Si le règlement national des notaires permet, en son article 15, la pratique de la remise d'émoluments, cette pratique ne doit pas aboutir à nuire à la société titulaire de l'office notarial.

Or les inspecteurs ont pu évaluer à 133.000 € le total des remises allouées à Me [HO] et à ses sociétés satellites.

Ce cadeau accordé à Me [HO] et à ses sociétés pose question.

L'inspection a révélé un lien de nature patrimoniale entre Me [SZ] [HO] et Me Philippe CLERC. On retrouve Me [HO] comme associé dans chacune des sociétés civiles immobilières propriétaires des locaux de [Localité 4] et de Saint Valley de Thiey.

L'office de Me [X] est installé [Adresse 1], dans un bâtiment appartenant à la SCI Les Trois de la Nartassière, composée de Me [SZ] [HO], Me [Q] [U] et Me [EJ] [X], 3.300 parts, chacun un tiers. La SCI a acquis le bien immobilier le 10 septembre 1998 pour 2.400.000 F.Il est loué à la Selarl CLERC selon un loyer mensuel de 7.721 € Ttc.

Le deuxième local, le bureau annexe de Saint Vallier de Thiey, se trouve dans bien immobilier appartenant à SCI Les Trois du Prejoly, composée de Me [SZ] [HO], Me [Q] [U] et Me [EJ] [X], 4.500 parts, chacun un tiers. La SCI a acquis le bien immobilier le 29 septembre 2004 pour 297.276 €. Il est loué à la Selarl CLERC moyennant un loyer mensuel de 4.900 € Ttc.

Les inspecteurs ont noté que : la remise des émoluments notariés à un confrère est un usage ancien assez généralisé dans la profession même s'il s'agit d'un usage non écrit.
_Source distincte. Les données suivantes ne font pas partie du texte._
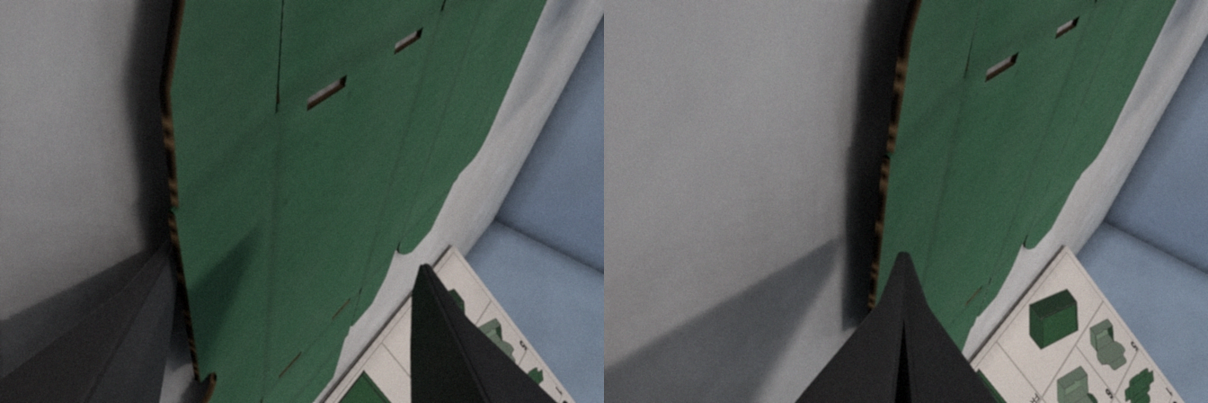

Mais on peut s'étonner à plusieurs titres de la pratique à grande échelle et sans contrepartie visible qu'en fait Me [X] envers son confrère de Nice.....l'usage de la remise se justifie pour les affaires familiales et privées du confrère (contrat de mariage, donation, achat de résidence principale et secondaire, emprunt) mais il n'est pas justifié de l'étendre systématiquement à toutes les opérations immobilières que le confrère réalise, y compris et surtout lorsqu'il le fait, non plus personnellement mais sous couvert de sociétés. Quand une dizaine de SCI sont en cause et même au moins deux Sarl avec toute la commercialité que ces dernières impliquent, on peut s'interroger sur la légitimité de telles remises qui sortent du cadre de la confraternité habituellement admise entre confrères$gt;$gt;.

La remise d'émoluments doit avoir un caractère ponctuel et ne doit pas transformer un notaire en agent gratuit d'un autre notaire pour mettre en forme des dizaines et des dizaines d'actes correspondant à ses multiples affaires financières.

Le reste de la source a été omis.